На опознание она ехала с соседом. В морге было холодно, пахло формалином и чем-то еще, чему нет названия. Она думала, что упадет в обморок, когда увидит его. Но когда увидела, то не упала. Она просто смотрела. На его лицо, такое спокойное теперь, без гримасы усталости и гнева. На его руки, которые еще вчера сжимали ее плечи. На его губы, которые так и не успели произнести то, что, быть может, могло бы их спасти.
Она не плакала на похоронах. Не плакала, когда гроб опускали в могилу. Не плакала, когда ей говорили слова соболезнования. Она окаменела. Все те слезы, которые должны были пролиться, остались внутри, заполнили ее до краев, сделав тяжелой и неподвижной, как бетонный блок на дороге.
Квартира встретила ее тишиной, к которой они привыкли, но которая теперь обрела совершенно иное, окончательное качество. Это была тишина склепа. Она прошла на кухню. Села на табурет. Из крана капала вода. Кап-кап-кап. Она смотрела на кран и думала, что он так и не починил его. А теперь не починит уже никогда. И эта мысль, такая мелкая, такая бытовая, вдруг прорвала плотину. Она зарыдала. Страшно, по-звериному, обхватив себя руками и раскачиваясь из стороны в сторону. Она кричала его имя в пустую квартиру. Она просила прощения. Она проклинала тот вечер, те слова, ту ссору. Она проклинала бетонный блок, дождь, свою гордость, его усталость — все, что привело к этому концу.
А потом наступило утро. Серое, как и всегда в октябре. Она встала с пола, умылась ледяной водой и прошла в гостиную. Его кресло было пустым. Телевизор молчал. На стене, над тем местом, где разбилась брошенная чашка, остался небольшой след. Она провела по нему пальцами. Больно. Она пошла в прихожую, нашла ящик с инструментами, который он всегда держал в порядке. Среди отверток, гаечных ключей и мотков изоленты она нашла прокладку — маленькую, резиновую, похожую на бублик. Он купил ее год назад, но так и не поставил.
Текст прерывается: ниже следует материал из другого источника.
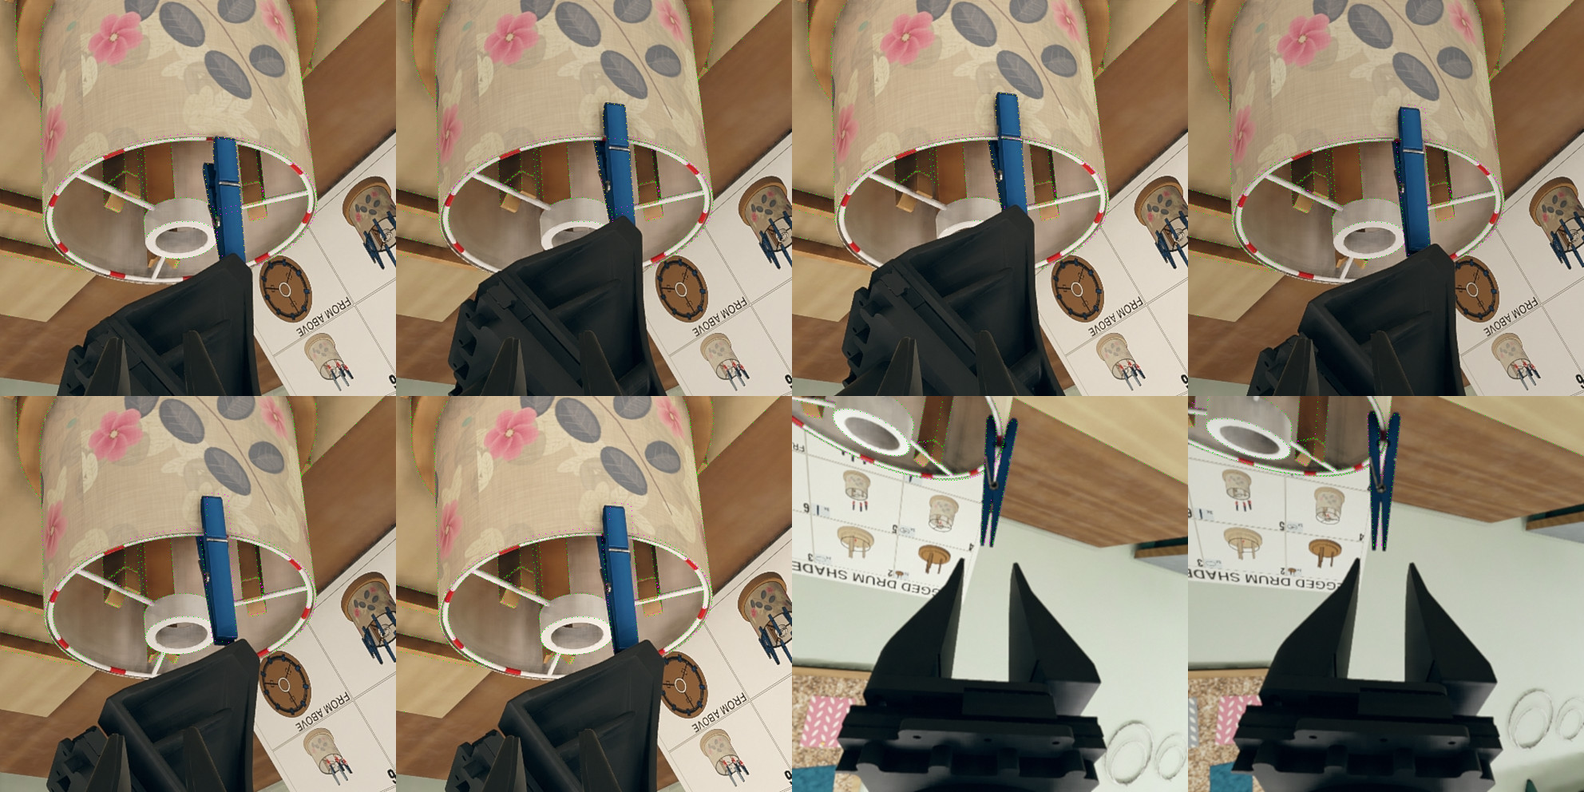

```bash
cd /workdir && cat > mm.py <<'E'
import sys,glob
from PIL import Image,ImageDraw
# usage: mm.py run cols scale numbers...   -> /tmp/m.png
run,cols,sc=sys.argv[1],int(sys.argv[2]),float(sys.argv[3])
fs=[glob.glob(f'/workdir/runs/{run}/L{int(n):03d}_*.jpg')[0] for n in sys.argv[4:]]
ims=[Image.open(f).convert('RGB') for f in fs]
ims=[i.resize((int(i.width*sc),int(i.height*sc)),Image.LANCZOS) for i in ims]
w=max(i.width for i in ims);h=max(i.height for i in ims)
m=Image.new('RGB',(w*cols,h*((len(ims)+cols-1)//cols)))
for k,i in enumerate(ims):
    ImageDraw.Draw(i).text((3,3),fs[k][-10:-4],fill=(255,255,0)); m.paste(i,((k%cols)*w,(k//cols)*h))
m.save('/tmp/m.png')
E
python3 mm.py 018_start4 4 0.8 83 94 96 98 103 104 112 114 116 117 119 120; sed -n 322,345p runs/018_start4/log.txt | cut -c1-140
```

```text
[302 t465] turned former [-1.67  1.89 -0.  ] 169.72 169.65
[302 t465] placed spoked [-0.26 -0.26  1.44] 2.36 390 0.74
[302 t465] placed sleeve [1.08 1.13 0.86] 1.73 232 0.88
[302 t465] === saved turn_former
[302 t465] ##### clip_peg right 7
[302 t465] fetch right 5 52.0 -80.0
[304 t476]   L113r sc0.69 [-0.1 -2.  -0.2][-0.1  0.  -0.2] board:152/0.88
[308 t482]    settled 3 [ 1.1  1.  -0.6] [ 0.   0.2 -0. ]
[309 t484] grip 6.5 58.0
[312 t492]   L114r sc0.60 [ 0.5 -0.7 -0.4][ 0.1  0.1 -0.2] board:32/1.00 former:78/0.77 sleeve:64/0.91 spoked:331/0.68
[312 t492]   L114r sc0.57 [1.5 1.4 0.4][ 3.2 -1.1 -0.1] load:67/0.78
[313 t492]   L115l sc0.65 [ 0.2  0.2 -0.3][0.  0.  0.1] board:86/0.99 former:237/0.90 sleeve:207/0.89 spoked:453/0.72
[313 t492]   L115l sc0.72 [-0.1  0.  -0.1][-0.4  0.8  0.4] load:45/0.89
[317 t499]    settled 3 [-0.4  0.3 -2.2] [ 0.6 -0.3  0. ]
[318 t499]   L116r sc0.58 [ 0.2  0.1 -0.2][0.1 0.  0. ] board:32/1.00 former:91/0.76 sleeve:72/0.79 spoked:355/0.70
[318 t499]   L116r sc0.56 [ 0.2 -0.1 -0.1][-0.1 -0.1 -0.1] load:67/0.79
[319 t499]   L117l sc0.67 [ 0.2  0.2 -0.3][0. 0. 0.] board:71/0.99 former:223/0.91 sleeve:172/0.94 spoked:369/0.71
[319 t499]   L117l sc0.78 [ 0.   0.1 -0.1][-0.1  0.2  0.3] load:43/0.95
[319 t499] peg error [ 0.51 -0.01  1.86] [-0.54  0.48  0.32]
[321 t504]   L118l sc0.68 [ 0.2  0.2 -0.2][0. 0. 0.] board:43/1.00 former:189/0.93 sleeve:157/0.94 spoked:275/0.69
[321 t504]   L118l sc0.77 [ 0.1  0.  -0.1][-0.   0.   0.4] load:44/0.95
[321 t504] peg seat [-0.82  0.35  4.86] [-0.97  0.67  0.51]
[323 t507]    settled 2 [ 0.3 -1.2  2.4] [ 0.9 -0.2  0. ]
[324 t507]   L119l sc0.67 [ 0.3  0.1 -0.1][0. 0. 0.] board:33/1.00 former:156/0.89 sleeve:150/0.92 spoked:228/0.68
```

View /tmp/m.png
Она перекрыла воду. Открутила кран. Дрожащими, неумелыми руками заменила прокладку. Затянула гайку. Открыла воду. Кран больше не капал. Тишина стала полной. Идеальной. Оглушающей.
Она стояла и слушала эту новую тишину. Теперь в ней не было даже ритма, даже пульса, даже намека на то, что жизнь продолжается. Вода больше не капала. И он больше никогда не придет. И слова, которые должны были быть сказаны, навсегда останутся запертыми в искореженной груде металла на тридцать четвертом километре трассы, там, где его машина лежала на крыше, подставив колеса равнодушному, плачущему мелким дождем небу.